Although the dream imagery isn’t taken to the extreme in the way the then still popular A NIGHTMARE ON ELM STREET series did, it is perhaps not a surprise that the franchise was something of an inspiration for this film, especially its touches of humour. THE CARPENTER was a product of a youthful partnership between director David Wellingtom and writer Doug Taylor (they were only 24 years old when they made this). The pair had worked together on ZOMBIE NIGHTMARE (1987), and ex-porno producer Jack Bravman was impressed enough by their idea to bankroll the film.
THE CARPENTER was filmed in Montreal and around Quebec over 15 days in late 1986 or early 1987. The house used was about to be gutted, so the filmmakers were told they could pretty do what they wanted to it. The budget was in the region of about $350,000. Wings Hauser was a late addition to the cast after previous suggestions Peter Fonda and Kier Dullea didn’t work out. Hauser, who had prior slasher form chasing Meg Foster around a Greek island with a hand scythe in Nico Mastorakis’ THE WIND (akaTHE EDGE OF TERROR), was hired to play the title character. The actor was only on set for a couple of days and was allegedly an elusive presence, as he would return to his room after any take he was part of and didn’t socialise with the cast.
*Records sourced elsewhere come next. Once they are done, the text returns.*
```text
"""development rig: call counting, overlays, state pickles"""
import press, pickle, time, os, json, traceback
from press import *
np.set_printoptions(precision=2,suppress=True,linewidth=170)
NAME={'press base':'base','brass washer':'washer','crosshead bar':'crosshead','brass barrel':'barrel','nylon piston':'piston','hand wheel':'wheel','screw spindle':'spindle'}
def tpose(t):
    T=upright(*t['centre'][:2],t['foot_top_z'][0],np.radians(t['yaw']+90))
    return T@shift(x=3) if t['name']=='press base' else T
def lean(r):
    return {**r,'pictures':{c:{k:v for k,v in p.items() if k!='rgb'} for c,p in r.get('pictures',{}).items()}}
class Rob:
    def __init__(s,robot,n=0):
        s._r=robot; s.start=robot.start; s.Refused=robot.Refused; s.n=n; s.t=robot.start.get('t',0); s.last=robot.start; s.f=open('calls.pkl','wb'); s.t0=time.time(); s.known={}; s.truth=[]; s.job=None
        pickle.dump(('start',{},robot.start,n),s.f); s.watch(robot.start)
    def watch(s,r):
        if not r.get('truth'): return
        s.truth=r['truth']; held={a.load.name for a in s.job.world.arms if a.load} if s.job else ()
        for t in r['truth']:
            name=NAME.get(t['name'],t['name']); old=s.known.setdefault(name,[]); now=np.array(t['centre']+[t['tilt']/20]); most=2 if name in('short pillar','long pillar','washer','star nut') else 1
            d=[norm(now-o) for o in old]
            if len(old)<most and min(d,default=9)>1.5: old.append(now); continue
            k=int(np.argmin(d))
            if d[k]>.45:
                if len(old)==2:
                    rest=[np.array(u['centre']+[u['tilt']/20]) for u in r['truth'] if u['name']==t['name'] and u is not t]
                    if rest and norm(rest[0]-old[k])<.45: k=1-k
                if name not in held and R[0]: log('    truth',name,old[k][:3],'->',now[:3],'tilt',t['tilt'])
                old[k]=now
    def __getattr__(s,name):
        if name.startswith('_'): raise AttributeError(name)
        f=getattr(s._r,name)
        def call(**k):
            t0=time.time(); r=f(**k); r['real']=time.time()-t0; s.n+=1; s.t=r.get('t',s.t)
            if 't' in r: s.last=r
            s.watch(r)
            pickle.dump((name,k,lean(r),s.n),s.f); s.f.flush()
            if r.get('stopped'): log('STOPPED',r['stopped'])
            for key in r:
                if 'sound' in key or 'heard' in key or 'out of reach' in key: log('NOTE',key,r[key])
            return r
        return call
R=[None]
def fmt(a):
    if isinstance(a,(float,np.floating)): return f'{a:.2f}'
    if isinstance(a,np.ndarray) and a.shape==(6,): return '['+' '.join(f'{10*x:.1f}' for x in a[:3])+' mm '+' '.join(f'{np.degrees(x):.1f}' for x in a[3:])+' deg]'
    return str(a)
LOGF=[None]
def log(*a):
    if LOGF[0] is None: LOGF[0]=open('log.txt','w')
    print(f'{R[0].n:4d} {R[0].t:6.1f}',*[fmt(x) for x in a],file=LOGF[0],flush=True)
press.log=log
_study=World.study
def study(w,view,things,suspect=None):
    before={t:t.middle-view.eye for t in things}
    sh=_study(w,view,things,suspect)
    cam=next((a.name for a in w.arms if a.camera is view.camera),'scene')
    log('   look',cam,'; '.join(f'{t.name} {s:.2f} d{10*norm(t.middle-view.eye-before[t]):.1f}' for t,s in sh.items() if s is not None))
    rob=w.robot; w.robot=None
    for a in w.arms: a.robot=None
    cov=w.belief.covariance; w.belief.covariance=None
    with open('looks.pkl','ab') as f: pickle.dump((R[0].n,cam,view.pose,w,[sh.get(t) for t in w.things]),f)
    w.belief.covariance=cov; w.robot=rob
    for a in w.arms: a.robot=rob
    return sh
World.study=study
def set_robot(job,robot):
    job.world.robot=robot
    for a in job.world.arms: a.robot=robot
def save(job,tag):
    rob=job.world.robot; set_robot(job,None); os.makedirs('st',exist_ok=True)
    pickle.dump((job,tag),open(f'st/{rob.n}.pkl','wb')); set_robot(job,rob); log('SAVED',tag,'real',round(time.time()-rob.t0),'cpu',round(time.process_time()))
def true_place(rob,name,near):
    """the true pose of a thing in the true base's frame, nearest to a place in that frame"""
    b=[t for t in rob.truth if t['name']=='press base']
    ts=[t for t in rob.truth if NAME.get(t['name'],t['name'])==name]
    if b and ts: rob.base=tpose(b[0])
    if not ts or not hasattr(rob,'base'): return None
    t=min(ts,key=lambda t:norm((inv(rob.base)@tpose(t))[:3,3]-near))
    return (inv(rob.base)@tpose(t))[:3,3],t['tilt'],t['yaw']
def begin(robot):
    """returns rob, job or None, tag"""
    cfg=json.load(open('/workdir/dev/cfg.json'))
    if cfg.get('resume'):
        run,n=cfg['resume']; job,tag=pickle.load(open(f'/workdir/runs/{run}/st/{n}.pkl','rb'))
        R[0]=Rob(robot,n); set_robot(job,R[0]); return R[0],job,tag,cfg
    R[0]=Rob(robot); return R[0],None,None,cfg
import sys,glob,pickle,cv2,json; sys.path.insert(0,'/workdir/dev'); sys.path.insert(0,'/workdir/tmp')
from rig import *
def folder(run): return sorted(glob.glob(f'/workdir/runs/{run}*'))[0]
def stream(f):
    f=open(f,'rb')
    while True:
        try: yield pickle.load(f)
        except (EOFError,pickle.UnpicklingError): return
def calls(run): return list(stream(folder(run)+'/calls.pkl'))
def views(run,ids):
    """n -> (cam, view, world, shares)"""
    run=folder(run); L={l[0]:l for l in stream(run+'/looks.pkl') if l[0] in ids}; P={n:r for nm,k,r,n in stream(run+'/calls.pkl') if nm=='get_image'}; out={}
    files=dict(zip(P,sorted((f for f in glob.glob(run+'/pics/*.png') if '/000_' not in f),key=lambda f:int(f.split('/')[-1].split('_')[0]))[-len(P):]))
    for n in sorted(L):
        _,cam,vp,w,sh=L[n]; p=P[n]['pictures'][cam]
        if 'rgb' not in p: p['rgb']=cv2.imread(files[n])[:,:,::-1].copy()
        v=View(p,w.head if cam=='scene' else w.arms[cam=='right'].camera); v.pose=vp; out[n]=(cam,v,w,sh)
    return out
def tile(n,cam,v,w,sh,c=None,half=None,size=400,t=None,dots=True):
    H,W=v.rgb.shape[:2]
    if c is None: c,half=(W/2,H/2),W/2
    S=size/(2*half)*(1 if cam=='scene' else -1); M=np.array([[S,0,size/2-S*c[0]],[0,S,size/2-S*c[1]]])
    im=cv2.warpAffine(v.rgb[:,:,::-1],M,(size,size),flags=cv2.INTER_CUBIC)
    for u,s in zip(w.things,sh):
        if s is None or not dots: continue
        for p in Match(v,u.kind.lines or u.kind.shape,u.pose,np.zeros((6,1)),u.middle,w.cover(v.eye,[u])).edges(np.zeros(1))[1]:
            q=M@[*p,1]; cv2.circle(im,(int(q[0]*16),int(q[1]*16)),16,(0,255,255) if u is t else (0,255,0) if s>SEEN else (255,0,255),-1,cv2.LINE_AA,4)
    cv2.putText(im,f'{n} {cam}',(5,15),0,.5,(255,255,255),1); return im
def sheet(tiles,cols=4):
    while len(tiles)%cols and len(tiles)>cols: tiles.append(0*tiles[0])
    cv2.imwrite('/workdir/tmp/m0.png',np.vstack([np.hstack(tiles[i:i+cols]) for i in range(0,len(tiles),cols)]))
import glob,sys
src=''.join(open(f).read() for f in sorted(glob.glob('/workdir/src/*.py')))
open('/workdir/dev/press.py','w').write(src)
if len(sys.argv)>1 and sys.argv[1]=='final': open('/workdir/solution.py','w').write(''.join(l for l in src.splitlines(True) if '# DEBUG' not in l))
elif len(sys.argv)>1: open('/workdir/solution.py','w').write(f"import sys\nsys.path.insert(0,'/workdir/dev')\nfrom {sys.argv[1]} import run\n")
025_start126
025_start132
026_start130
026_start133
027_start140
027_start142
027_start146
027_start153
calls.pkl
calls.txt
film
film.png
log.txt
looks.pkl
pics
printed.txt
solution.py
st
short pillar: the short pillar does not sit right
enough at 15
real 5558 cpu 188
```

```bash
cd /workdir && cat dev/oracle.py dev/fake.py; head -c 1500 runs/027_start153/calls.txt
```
The film skipped theatrical distribution in the United States, but did get a limited release to Canadian theatres - including a French dubbed version in Quebec. The filmmakers were surprised that Cinema Canada took the film seriously and even extolled it as a “feminist horror film”. A December 1989 review in the Toronto Star said: “Made in Quebec on a painfully thin budget, this is a psychological thriller that squeezes whatever shocks it can from the inventive use of power tools, sort of a Toolbox Murders for the late ‘80s. Nail guns, staple guns, power saws, cordless drills, you name it — if it can be found in a fix-it shop, someone gets killed with it. As the homicidal handyman, veteran heavy Hauser alternates between the gentleness of John Lithgow and the down-home hysterics of Gary Busey, both of whom he resembles from various angles.”
Ultimately, whilst not entirely successful, THE CARPENTER is a real Canadian curio that plays with conventions whilst turning them into the cinematic equivalent of a fever dream.